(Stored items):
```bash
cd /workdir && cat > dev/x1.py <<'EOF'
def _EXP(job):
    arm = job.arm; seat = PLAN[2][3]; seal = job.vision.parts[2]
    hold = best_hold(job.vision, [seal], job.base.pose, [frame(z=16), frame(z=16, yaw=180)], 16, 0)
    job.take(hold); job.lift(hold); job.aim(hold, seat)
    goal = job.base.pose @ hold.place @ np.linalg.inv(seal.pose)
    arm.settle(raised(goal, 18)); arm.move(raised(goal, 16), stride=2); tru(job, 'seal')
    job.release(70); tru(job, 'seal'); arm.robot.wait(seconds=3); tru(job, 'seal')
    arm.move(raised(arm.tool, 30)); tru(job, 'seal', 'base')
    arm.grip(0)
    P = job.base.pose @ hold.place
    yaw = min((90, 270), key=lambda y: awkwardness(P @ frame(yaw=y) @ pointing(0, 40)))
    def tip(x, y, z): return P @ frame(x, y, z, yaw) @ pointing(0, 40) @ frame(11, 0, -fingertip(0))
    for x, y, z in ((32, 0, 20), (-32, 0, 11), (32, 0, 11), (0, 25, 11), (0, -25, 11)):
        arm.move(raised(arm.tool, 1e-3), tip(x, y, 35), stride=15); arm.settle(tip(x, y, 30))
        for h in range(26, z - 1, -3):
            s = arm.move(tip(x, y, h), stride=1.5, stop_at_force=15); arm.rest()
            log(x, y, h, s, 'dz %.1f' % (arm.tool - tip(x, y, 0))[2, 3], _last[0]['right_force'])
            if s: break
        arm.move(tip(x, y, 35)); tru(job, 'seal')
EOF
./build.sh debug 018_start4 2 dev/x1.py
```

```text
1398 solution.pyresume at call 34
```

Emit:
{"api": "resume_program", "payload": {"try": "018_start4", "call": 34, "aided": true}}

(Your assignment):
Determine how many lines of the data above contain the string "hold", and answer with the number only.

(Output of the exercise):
4